Espinosa is the executive director of the Linda Crnic Institute for Down Syndrome, where, working with more than 100 scientists at 34 different labs across Colorado, he has helped build perhaps the world’s premier network for the study of Down syndrome. What they have been learning could revolutionize treatment for the roughly 400,000 people in America with Down syndrome and radically improve their quality of life.

But Espinosa also sees an opportunity to solve health problems afflicting all humans, and he ticks through the clues: People with Down syndrome have high rates of early-onset Alzheimer’s and auto-immune diseases, and they are more likely to suffer from congenital heart defects. But they get fewer cancers, and they have low rates of coronary disease as they age — meaning, Espinosa says, they appear to be somewhat “protected” from the nation’s two leading causes of death.

“People with Down syndrome can give you a window into understanding 50 percent of all deaths in America,” he says. “There is just no way we don’t find something that helps the bigger population.”

But gaining that insight will come only with more research funding, and that is where Espinosa’s giddy excitement crashes into a bureaucratic barrier.

This year, the National Institutes of Health — the federal government’s piggy bank for health research — will spend about $28 million on Down syndrome research, according to the Colorado-based Global Down Syndrome Foundation. That is less than one-tenth of 1 percent of the total National Institutes of Health budget. And it trails funding for diseases such as cystic fibrosis and fragile X syndrome, which are less common than Down syndrome.

In the hope of boosting the research dollars, Espinosa on Wednesday will testify in Washington, D.C., at the very first-ever congressional hearing held on Down syndrome funding. Also testifying will be Michelle Sie Whitten, the president and CEO of the Global Down Syndrome Foundation. One of Whitten’s children has Down syndrome.

“This represents an important opportunity to build congressional support for increased federal funding for research to improve the lives of our loved ones with Down syndrome and millions (of) others with Alzheimer’s disease, cancer and other conditions,” Whitten said in a statement.

As Global Down Syndrome Foundation spokeswoman Anca Call put it, “This hearing, for us, is a huge deal.”

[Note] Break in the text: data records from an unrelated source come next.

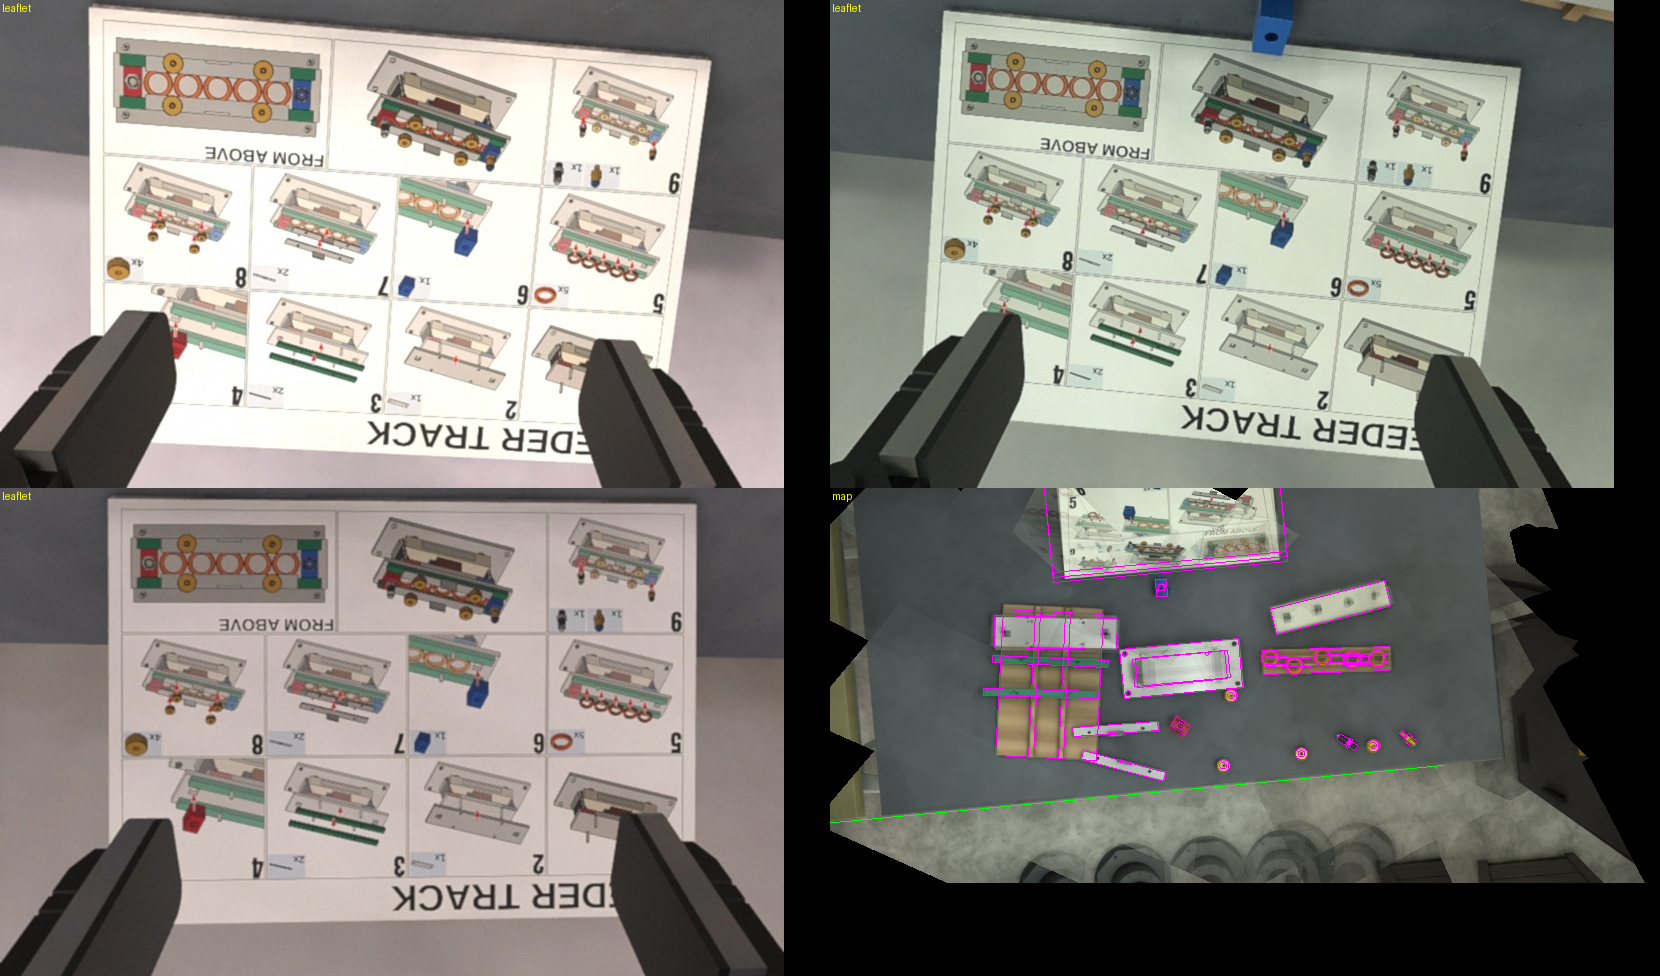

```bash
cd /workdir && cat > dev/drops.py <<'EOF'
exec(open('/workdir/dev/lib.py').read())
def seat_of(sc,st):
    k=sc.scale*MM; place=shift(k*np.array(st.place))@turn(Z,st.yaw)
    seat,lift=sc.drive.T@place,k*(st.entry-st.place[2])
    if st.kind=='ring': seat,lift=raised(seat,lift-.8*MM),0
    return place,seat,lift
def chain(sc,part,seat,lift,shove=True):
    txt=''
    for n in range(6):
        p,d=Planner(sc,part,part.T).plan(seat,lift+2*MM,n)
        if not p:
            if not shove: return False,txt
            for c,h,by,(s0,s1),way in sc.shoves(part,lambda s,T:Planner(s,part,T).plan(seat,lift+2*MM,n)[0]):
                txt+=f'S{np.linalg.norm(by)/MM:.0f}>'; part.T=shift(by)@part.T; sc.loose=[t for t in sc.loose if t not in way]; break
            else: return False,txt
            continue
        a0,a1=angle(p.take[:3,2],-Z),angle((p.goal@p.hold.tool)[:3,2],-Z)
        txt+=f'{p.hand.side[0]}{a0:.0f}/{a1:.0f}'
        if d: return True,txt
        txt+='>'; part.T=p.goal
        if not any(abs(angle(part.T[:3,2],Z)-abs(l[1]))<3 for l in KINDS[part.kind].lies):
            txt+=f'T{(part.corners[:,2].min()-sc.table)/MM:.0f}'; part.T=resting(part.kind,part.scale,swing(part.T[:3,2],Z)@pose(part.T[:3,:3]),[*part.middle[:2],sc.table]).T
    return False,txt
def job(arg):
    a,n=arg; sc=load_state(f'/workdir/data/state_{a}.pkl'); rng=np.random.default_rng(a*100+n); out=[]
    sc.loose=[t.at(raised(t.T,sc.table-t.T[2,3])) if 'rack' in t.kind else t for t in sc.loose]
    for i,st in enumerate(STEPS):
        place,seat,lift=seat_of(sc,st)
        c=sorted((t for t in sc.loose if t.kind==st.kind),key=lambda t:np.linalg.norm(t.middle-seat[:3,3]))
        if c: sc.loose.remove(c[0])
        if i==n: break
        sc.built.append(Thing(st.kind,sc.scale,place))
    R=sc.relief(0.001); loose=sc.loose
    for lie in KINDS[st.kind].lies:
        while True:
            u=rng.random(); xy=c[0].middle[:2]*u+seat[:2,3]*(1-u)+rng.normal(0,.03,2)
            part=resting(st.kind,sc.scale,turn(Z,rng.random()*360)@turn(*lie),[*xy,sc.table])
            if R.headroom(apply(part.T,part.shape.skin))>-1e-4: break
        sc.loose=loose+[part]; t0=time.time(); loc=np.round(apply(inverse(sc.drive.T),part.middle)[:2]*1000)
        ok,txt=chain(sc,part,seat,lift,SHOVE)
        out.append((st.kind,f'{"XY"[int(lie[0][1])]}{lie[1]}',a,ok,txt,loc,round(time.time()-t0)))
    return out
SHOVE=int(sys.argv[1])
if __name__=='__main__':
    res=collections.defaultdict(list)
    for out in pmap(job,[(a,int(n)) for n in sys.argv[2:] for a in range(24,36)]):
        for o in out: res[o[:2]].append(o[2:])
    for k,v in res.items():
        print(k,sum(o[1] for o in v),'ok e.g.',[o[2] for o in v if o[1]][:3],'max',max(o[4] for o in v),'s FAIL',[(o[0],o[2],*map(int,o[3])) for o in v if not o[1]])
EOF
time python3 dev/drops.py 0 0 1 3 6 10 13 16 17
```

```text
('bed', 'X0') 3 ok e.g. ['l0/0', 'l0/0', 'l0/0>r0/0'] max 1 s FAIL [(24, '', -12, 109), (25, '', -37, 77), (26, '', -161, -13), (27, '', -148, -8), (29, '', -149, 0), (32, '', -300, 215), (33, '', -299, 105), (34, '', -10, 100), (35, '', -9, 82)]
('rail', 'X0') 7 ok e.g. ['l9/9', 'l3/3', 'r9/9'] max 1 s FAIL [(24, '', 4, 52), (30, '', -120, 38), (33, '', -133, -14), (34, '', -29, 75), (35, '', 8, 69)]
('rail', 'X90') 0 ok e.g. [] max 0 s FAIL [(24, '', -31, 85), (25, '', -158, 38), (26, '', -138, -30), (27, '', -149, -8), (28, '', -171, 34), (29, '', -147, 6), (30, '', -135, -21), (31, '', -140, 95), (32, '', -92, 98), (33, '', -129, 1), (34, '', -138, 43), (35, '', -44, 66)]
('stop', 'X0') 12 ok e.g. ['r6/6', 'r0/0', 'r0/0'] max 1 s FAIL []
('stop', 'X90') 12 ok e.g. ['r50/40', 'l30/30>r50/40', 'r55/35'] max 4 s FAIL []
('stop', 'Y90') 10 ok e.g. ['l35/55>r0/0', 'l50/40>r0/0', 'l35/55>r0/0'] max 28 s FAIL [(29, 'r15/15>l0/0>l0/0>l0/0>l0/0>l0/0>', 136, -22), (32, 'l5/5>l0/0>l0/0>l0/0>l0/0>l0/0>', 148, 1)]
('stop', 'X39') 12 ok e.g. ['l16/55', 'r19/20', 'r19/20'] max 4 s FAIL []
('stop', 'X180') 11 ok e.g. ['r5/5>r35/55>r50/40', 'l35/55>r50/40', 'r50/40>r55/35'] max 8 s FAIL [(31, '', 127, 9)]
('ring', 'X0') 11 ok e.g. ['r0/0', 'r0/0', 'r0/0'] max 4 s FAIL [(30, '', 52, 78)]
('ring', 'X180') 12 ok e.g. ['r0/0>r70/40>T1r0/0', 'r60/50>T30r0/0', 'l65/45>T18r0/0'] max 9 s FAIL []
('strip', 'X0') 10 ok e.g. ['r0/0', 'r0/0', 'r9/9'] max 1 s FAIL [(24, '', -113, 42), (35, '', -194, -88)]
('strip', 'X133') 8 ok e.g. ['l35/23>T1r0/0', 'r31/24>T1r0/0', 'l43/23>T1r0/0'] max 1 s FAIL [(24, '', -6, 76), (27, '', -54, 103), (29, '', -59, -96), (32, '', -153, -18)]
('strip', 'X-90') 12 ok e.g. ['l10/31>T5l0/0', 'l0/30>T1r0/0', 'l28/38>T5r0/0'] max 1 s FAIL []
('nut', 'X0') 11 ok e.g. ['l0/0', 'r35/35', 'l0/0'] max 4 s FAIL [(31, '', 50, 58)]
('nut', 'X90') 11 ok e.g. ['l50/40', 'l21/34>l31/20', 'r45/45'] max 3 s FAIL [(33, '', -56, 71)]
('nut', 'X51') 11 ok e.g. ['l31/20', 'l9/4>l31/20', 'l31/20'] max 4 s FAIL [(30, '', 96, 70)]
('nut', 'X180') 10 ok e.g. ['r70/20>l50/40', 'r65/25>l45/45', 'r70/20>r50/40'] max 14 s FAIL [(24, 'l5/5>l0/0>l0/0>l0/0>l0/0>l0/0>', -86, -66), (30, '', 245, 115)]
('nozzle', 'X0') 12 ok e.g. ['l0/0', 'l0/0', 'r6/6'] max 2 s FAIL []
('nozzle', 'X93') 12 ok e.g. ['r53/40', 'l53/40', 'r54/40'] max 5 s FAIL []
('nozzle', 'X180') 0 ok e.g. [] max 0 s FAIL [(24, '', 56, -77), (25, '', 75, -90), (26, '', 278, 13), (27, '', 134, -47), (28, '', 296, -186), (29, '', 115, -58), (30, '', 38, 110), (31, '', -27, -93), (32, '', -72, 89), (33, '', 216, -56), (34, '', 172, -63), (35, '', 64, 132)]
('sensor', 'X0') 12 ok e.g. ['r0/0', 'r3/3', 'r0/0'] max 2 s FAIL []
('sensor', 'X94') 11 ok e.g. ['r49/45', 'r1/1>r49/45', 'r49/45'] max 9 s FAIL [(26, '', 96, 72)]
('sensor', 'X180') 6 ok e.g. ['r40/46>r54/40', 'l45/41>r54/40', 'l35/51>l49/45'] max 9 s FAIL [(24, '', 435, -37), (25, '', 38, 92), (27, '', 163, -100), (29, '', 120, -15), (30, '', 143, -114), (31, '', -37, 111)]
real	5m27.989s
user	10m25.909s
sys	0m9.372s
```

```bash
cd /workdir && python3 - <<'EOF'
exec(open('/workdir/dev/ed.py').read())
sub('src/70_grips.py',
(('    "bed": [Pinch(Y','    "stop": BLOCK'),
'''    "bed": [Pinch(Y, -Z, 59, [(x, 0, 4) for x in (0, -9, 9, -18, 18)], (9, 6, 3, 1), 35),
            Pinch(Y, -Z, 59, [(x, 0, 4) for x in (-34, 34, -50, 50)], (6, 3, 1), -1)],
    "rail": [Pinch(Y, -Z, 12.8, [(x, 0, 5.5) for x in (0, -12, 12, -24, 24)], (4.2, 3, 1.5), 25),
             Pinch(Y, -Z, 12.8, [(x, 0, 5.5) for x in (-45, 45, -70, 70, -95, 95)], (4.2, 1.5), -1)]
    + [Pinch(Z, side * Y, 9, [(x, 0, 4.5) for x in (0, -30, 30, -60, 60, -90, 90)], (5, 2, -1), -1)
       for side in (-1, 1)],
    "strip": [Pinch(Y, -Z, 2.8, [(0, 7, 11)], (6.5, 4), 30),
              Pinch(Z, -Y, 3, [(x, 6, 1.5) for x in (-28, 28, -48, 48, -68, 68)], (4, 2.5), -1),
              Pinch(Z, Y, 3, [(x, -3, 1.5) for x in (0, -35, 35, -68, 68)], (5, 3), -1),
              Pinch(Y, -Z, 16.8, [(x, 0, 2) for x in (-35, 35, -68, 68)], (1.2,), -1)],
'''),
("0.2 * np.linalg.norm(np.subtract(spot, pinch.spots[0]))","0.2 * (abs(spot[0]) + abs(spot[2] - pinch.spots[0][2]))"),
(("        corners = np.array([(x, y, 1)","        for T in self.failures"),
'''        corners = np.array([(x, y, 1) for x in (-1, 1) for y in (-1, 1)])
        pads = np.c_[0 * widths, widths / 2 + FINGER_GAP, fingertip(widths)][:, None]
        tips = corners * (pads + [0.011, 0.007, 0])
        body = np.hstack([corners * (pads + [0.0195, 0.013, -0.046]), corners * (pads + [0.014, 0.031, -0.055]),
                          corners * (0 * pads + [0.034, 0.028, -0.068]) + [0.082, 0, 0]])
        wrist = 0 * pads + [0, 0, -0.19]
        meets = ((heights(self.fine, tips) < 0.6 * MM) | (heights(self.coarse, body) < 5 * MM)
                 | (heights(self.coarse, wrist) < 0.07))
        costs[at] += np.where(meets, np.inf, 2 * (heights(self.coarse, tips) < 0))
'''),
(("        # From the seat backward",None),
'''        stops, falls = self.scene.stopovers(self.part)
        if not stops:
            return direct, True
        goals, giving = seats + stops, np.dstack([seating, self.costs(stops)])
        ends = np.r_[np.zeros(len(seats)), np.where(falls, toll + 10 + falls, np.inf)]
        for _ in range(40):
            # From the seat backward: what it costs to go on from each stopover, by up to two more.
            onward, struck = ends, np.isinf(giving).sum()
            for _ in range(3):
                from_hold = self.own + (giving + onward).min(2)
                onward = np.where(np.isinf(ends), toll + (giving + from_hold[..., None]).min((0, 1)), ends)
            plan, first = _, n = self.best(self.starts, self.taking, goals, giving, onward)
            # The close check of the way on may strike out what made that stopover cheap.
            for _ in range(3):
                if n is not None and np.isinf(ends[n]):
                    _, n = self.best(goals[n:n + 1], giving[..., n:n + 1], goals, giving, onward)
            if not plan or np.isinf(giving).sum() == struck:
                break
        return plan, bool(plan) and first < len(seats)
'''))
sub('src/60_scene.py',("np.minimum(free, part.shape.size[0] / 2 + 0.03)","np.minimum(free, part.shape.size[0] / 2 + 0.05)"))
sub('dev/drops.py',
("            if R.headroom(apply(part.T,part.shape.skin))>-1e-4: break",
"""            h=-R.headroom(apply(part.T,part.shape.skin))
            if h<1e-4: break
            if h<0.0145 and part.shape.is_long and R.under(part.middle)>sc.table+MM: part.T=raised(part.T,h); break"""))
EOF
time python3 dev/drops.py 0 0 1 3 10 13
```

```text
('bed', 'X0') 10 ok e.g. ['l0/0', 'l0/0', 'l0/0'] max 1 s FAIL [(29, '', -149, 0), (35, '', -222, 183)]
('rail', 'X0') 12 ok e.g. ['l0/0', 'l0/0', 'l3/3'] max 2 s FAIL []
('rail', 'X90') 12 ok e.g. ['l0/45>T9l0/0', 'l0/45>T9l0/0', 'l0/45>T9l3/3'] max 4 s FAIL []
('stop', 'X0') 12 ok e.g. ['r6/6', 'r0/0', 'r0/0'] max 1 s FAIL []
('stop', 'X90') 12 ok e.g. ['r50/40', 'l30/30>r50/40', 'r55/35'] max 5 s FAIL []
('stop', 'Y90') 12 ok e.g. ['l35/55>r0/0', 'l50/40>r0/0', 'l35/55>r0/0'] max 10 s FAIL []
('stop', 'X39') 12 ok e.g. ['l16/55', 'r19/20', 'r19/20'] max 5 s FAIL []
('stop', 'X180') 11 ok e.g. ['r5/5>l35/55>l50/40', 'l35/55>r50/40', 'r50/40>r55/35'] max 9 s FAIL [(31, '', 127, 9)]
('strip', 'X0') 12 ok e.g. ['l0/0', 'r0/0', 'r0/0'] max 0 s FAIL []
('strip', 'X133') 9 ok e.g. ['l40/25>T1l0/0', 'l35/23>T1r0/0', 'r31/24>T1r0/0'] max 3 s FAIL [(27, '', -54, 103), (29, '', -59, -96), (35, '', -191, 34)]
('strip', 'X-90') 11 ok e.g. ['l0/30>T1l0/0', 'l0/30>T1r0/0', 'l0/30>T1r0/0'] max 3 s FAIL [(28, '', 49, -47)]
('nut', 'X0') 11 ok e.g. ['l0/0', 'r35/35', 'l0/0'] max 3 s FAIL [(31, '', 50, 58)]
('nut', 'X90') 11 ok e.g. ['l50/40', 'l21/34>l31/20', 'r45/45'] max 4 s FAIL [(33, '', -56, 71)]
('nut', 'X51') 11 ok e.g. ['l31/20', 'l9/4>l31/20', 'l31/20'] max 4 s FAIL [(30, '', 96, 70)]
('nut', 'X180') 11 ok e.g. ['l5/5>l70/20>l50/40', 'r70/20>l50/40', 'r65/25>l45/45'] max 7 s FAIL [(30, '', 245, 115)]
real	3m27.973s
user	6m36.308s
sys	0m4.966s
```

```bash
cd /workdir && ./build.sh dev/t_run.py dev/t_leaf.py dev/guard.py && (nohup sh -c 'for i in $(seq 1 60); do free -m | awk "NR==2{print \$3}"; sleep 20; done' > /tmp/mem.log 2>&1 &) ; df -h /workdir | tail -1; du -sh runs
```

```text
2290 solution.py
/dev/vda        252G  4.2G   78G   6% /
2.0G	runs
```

Down syndrome is caused by a genetic quirk. While typical people have two copies of each of their chromosomes, people with Down syndrome have three copies of their 21st chromosome. Espinosa said this not only impacts the genes that are coded on those chromosomes but also how genes on other chromosomes work, giving people with Down syndrome a completely different “disease spectrum.”

Part of the reason for the difference, he said, appears to be related to the immune system — which in many people with Down syndrome is often in high-gear trying to fight off a viral attack even when one doesn’t exist. This could contribute to the high rates of auto-immune diseases and other conditions seen in people with Down syndrome, Espinosa said. But it also may explain why rates of many cancers are so low in people with Down syndrome.

This area of research has developed only in the past decade or so, Espinosa said, as other improvements in caring for people with Down syndrome have increased their average life expectancy and allowed scientists to learn more about how people with Down syndrome age. To further the research even more, the Crnic Institute has joined with the pharmaceutical company Biogen to conduct a 1,500-person study it is calling the Human Trisome Project. The study will track hundreds of people with Down syndrome over the years and compare data from blood, saliva and other tests to those of people without Down syndrome.

For Espinosa, this could lead to the biggest breakthrough of all: helping people with Down syndrome live the lives they want to. But only if there is money to pay for the research.

“At the end of the day,” he said, “it’s also about social justice and diversity and inclusion.”